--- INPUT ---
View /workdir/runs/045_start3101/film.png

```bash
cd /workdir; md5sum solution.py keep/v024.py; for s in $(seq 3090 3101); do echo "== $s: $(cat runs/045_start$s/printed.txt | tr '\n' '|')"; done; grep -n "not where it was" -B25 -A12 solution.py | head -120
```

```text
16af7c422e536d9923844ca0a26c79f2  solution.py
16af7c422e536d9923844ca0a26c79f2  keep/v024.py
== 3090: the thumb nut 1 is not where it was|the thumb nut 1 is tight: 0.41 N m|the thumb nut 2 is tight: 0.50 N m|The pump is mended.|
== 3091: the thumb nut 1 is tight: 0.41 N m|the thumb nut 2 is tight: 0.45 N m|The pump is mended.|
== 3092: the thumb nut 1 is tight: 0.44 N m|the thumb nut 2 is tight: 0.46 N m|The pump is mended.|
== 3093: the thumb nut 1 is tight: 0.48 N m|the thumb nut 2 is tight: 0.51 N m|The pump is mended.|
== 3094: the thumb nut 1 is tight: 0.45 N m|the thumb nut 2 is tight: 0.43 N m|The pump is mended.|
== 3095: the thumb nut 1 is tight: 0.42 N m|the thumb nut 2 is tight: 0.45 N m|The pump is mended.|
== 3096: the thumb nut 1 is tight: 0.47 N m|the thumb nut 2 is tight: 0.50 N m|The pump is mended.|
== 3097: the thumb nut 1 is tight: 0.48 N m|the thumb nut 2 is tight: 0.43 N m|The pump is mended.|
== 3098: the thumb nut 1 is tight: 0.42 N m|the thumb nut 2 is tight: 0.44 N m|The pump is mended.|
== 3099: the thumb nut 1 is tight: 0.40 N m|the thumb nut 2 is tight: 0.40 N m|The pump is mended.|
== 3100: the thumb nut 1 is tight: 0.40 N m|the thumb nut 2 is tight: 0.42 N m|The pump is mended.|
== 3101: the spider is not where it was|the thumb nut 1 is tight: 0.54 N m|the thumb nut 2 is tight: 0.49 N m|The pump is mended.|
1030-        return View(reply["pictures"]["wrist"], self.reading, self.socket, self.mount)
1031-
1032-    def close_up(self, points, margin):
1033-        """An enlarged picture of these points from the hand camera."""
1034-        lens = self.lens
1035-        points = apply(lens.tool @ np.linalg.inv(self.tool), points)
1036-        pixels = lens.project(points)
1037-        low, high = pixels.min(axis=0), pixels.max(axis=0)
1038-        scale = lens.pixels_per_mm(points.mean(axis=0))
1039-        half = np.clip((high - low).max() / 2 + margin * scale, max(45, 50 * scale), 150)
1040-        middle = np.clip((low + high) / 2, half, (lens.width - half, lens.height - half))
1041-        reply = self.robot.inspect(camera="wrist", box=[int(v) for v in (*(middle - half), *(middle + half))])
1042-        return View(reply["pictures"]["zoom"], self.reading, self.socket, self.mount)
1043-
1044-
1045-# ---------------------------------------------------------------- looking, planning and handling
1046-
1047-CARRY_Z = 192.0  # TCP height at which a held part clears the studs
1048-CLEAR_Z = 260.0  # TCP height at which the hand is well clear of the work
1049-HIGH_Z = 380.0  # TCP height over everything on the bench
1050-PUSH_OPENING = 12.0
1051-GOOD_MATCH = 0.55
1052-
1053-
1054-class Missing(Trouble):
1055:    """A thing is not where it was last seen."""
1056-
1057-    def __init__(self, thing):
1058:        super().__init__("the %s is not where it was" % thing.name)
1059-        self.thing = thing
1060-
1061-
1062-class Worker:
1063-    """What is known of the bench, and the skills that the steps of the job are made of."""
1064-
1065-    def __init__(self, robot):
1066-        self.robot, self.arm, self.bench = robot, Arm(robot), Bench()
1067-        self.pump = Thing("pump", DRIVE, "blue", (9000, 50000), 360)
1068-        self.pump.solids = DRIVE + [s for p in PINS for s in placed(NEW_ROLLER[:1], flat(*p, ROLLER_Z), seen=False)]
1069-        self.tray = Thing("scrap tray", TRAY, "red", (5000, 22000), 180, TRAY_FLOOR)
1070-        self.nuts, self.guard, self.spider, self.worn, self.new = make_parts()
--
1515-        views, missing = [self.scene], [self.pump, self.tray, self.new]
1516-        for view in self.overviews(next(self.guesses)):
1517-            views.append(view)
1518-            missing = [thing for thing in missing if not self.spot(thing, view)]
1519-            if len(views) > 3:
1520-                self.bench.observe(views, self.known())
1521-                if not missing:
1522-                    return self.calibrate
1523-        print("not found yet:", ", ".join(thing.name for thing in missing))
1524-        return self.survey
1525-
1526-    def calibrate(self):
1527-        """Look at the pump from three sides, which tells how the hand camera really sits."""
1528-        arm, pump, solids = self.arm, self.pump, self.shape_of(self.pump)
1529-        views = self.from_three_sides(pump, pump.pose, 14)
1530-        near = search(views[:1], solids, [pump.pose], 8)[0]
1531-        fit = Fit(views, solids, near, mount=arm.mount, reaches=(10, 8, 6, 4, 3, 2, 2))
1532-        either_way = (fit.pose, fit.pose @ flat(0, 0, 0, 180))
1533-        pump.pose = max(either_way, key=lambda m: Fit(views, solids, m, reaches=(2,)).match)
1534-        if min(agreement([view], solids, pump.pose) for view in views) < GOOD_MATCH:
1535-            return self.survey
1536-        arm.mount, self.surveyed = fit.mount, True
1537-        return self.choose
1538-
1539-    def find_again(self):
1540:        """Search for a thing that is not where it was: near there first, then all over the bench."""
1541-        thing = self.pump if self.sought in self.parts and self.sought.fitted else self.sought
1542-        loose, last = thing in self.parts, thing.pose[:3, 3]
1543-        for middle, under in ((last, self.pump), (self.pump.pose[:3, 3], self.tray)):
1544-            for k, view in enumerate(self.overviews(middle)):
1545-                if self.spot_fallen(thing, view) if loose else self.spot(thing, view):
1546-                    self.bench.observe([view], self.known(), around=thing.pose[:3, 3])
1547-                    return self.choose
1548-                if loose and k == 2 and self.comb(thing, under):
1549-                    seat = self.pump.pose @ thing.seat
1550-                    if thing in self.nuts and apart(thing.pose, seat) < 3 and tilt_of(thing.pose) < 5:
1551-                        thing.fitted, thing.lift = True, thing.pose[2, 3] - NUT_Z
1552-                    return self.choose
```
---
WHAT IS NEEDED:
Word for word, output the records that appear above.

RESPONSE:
View /workdir/runs/045_start3101/film.png

```bash
cd /workdir; md5sum solution.py keep/v024.py; for s in $(seq 3090 3101); do echo "== $s: $(cat runs/045_start$s/printed.txt | tr '\n' '|')"; done; grep -n "not where it was" -B25 -A12 solution.py | head -120
```

```text
16af7c422e536d9923844ca0a26c79f2  solution.py
16af7c422e536d9923844ca0a26c79f2  keep/v024.py
== 3090: the thumb nut 1 is not where it was|the thumb nut 1 is tight: 0.41 N m|the thumb nut 2 is tight: 0.50 N m|The pump is mended.|
== 3091: the thumb nut 1 is tight: 0.41 N m|the thumb nut 2 is tight: 0.45 N m|The pump is mended.|
== 3092: the thumb nut 1 is tight: 0.44 N m|the thumb nut 2 is tight: 0.46 N m|The pump is mended.|
== 3093: the thumb nut 1 is tight: 0.48 N m|the thumb nut 2 is tight: 0.51 N m|The pump is mended.|
== 3094: the thumb nut 1 is tight: 0.45 N m|the thumb nut 2 is tight: 0.43 N m|The pump is mended.|
== 3095: the thumb nut 1 is tight: 0.42 N m|the thumb nut 2 is tight: 0.45 N m|The pump is mended.|
== 3096: the thumb nut 1 is tight: 0.47 N m|the thumb nut 2 is tight: 0.50 N m|The pump is mended.|
== 3097: the thumb nut 1 is tight: 0.48 N m|the thumb nut 2 is tight: 0.43 N m|The pump is mended.|
== 3098: the thumb nut 1 is tight: 0.42 N m|the thumb nut 2 is tight: 0.44 N m|The pump is mended.|
== 3099: the thumb nut 1 is tight: 0.40 N m|the thumb nut 2 is tight: 0.40 N m|The pump is mended.|
== 3100: the thumb nut 1 is tight: 0.40 N m|the thumb nut 2 is tight: 0.42 N m|The pump is mended.|
== 3101: the spider is not where it was|the thumb nut 1 is tight: 0.54 N m|the thumb nut 2 is tight: 0.49 N m|The pump is mended.|
1030-        return View(reply["pictures"]["wrist"], self.reading, self.socket, self.mount)
1031-
1032-    def close_up(self, points, margin):
1033-        """An enlarged picture of these points from the hand camera."""
1034-        lens = self.lens
1035-        points = apply(lens.tool @ np.linalg.inv(self.tool), points)
1036-        pixels = lens.project(points)
1037-        low, high = pixels.min(axis=0), pixels.max(axis=0)
1038-        scale = lens.pixels_per_mm(points.mean(axis=0))
1039-        half = np.clip((high - low).max() / 2 + margin * scale, max(45, 50 * scale), 150)
1040-        middle = np.clip((low + high) / 2, half, (lens.width - half, lens.height - half))
1041-        reply = self.robot.inspect(camera="wrist", box=[int(v) for v in (*(middle - half), *(middle + half))])
1042-        return View(reply["pictures"]["zoom"], self.reading, self.socket, self.mount)
1043-
1044-
1045-# ---------------------------------------------------------------- looking, planning and handling
1046-
1047-CARRY_Z = 192.0  # TCP height at which a held part clears the studs
1048-CLEAR_Z = 260.0  # TCP height at which the hand is well clear of the work
1049-HIGH_Z = 380.0  # TCP height over everything on the bench
1050-PUSH_OPENING = 12.0
1051-GOOD_MATCH = 0.55
1052-
1053-
1054-class Missing(Trouble):
1055:    """A thing is not where it was last seen."""
1056-
1057-    def __init__(self, thing):
1058:        super().__init__("the %s is not where it was" % thing.name)
1059-        self.thing = thing
1060-
1061-
1062-class Worker:
1063-    """What is known of the bench, and the skills that the steps of the job are made of."""
1064-
1065-    def __init__(self, robot):
1066-        self.robot, self.arm, self.bench = robot, Arm(robot), Bench()
1067-        self.pump = Thing("pump", DRIVE, "blue", (9000, 50000), 360)
1068-        self.pump.solids = DRIVE + [s for p in PINS for s in placed(NEW_ROLLER[:1], flat(*p, ROLLER_Z), seen=False)]
1069-        self.tray = Thing("scrap tray", TRAY, "red", (5000, 22000), 180, TRAY_FLOOR)
1070-        self.nuts, self.guard, self.spider, self.worn, self.new = make_parts()
--
1515-        views, missing = [self.scene], [self.pump, self.tray, self.new]
1516-        for view in self.overviews(next(self.guesses)):
1517-            views.append(view)
1518-            missing = [thing for thing in missing if not self.spot(thing, view)]
1519-            if len(views) > 3:
1520-                self.bench.observe(views, self.known())
1521-                if not missing:
1522-                    return self.calibrate
1523-        print("not found yet:", ", ".join(thing.name for thing in missing))
1524-        return self.survey
1525-
1526-    def calibrate(self):
1527-        """Look at the pump from three sides, which tells how the hand camera really sits."""
1528-        arm, pump, solids = self.arm, self.pump, self.shape_of(self.pump)
1529-        views = self.from_three_sides(pump, pump.pose, 14)
1530-        near = search(views[:1], solids, [pump.pose], 8)[0]
1531-        fit = Fit(views, solids, near, mount=arm.mount, reaches=(10, 8, 6, 4, 3, 2, 2))
1532-        either_way = (fit.pose, fit.pose @ flat(0, 0, 0, 180))
1533-        pump.pose = max(either_way, key=lambda m: Fit(views, solids, m, reaches=(2,)).match)
1534-        if min(agreement([view], solids, pump.pose) for view in views) < GOOD_MATCH:
1535-            return self.survey
1536-        arm.mount, self.surveyed = fit.mount, True
1537-        return self.choose
1538-
1539-    def find_again(self):
1540:        """Search for a thing that is not where it was: near there first, then all over the bench."""
1541-        thing = self.pump if self.sought in self.parts and self.sought.fitted else self.sought
1542-        loose, last = thing in self.parts, thing.pose[:3, 3]
1543-        for middle, under in ((last, self.pump), (self.pump.pose[:3, 3], self.tray)):
1544-            for k, view in enumerate(self.overviews(middle)):
1545-                if self.spot_fallen(thing, view) if loose else self.spot(thing, view):
1546-                    self.bench.observe([view], self.known(), around=thing.pose[:3, 3])
1547-                    return self.choose
1548-                if loose and k == 2 and self.comb(thing, under):
1549-                    seat = self.pump.pose @ thing.seat
1550-                    if thing in self.nuts and apart(thing.pose, seat) < 3 and tilt_of(thing.pose) < 5:
1551-                        thing.fitted, thing.lift = True, thing.pose[2, 3] - NUT_Z
1552-                    return self.choose
```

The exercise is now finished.